Palinization

Everyone is familiar with the argument trope which has it that the strongest and most plausible voice of criticism is someone on the side of the one criticized.  This is why people are now listening to the likes of Kathleen Parker, George Will and David Brooks.  Everyone likes a conservative defector (or a liberal defector, as the case may be).  No one likes the ones who were right all along–There must be something wrong with them.  They were just being critical and mean.  Among the heretics of the right is Kathleen Parker, who has graduated from C and B level syndication to the Washington Post on account of her abandoning the blood and soil argument against Barack Obama (does he feel patriotism in his bones, like John McCain?) to the completely justified shock and horror at the possibility that someone as laughably ignorant as Sarah Palin could be seen by her colleagues as a possible President of the United States.  This brings us back to a recurrent theme here at The Non Sequitur.

I was pleased to have been wrong about the extent to which some right wing pundits would be capable of saying almost anything to suport their guy.  This might have been true of them once, and it's certainly true of the people Parker discusses in today's column, but it's no longer true of Parker, Will, or even Brooks.  This doesn't make any of them more deserving of their vaunted posts, but it at least saves them for universal and completely merited ridicule.  

While I was wrong about them, I think the point still stands that the left punditariat (I can't remember who coined that term) does not behave like them.  Here's Parker:

The most common complaint I've heard lately is that when people on the right criticize each other, the left uses that to its advantage. (The right would never do such a thing.) Also, I'm told, the left doesn't eat its own the way the right does.

The alternative to criticizing, several friends have mentioned with perfectly straight faces, is to say nothing at all. Alas, I've always been partial to Alice Roosevelt Longworth, who said, "If you haven't got anything good to say about anyone, come and sit by me." Not only is the conversation likely to be livelier, it is also likely to be truer.

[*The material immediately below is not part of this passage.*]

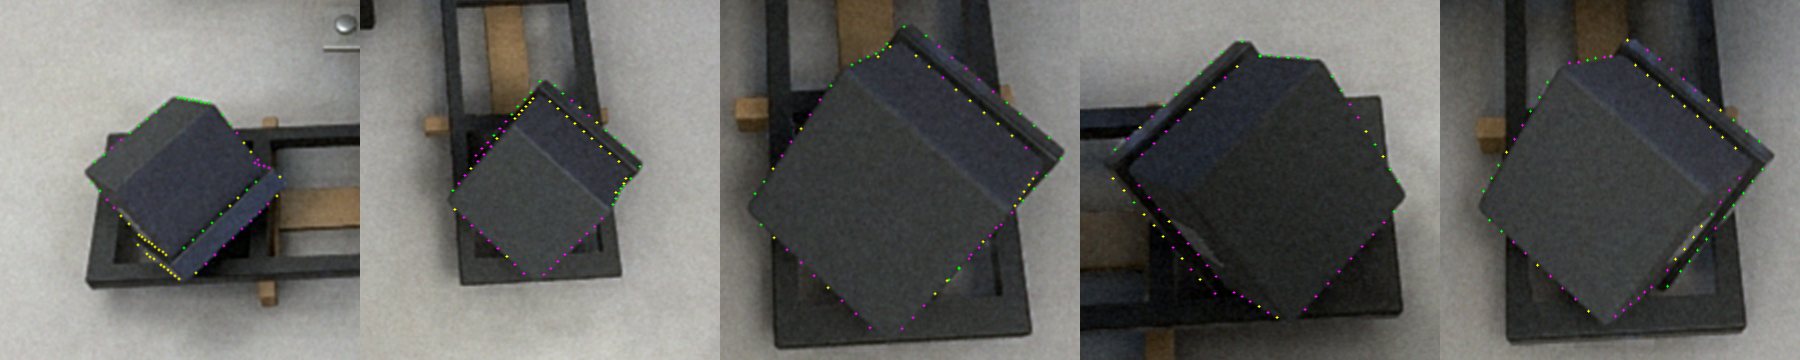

Whether assertions about the left's sturdier loyalties are accurate, I can't say. But one could argue that eating one's own — that is, being willing to say what's true even when doing so is not in one's immediate self-interest — is not a defect but rather an imperative that conservatives might wish to claim as their own.

They're obviously not accurate–cheers to Parker for not being sure, jeers to Parker not being sure.  Doesn't she read the opposition?  Seems like a basic requirement.  But then again I've been wrong in the past.